- Developer: Adventure International
- Publisher: Adventure International
- Designers: Scott Adams Alexis Adams
- Series: Adventure
- Platforms: Apple II, Atari 8-bit, PET, TRS-80, VIC-20, TI-99/4A, Commodore 64, Classic Mac OS, ZX Spectrum, BBC Micro, Acorn Electron, Dragon 32/64
- Release: 1979
- Genre: Interactive fiction

= Voodoo Castle =

1979 video game

Voodoo Castle is a text adventure and is the fourth in the series of adventure games designed by Scott Adams. The game was written by his wife Alexis Adams and was published by Adventure International in 1979. It was available for the VIC-20, the Commodore 64, Apple II, and other contemporary computers.

==Gameplay==
Gameplay involves moving from location to location, picking up objects along the way, and using them to unlock puzzles. Commands take the form of verbs and nouns, e.g. "Climb Tree". Movement is limited to North, South, East, West, Up, and Down. The player must type in commands to progress.

The goal is to wake up Count Cristo, who is lying in a coffin at the starting location.
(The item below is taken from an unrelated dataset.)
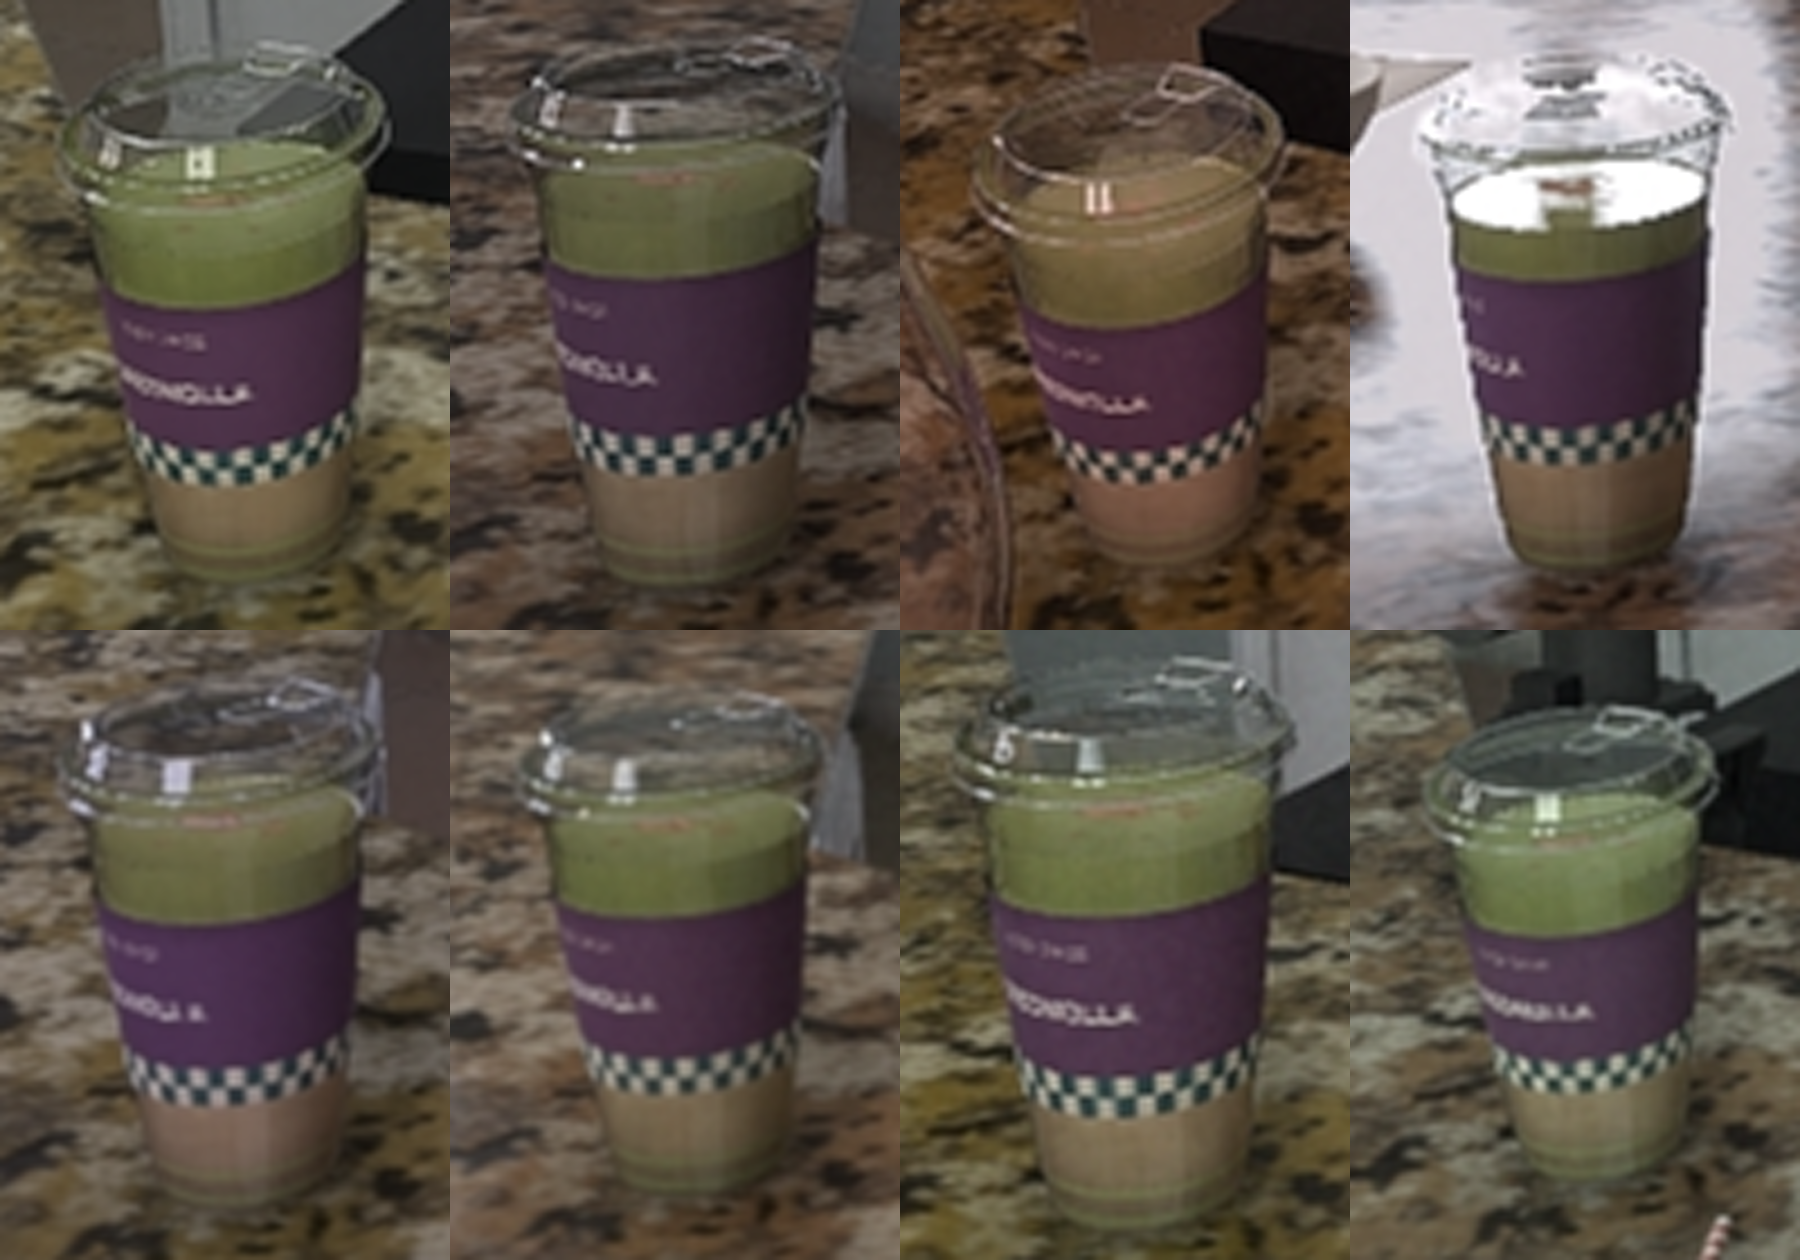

In order to do so, the player must obtain certain items, which requires overcoming obstacles, such as exploding test tubes and a doorway that is too small to pass through normally. The player must visit all 24 areas of the castle, and use magic on voodoo items.

== Reception ==
Voodoo Castle was described as a challenge and noted as one of Scott Adams's more complex adventure games, requiring around 150 commands to reach the end. New Atari User gave it a 2/3, noting "nice pictures, limited vocabulary, illogical puzzles." Commodore Computing International rated it highly, saying "despite the scarcity of any sort of vivid description, Voodoo Castle manages to keep you clicking right along on that keyboard."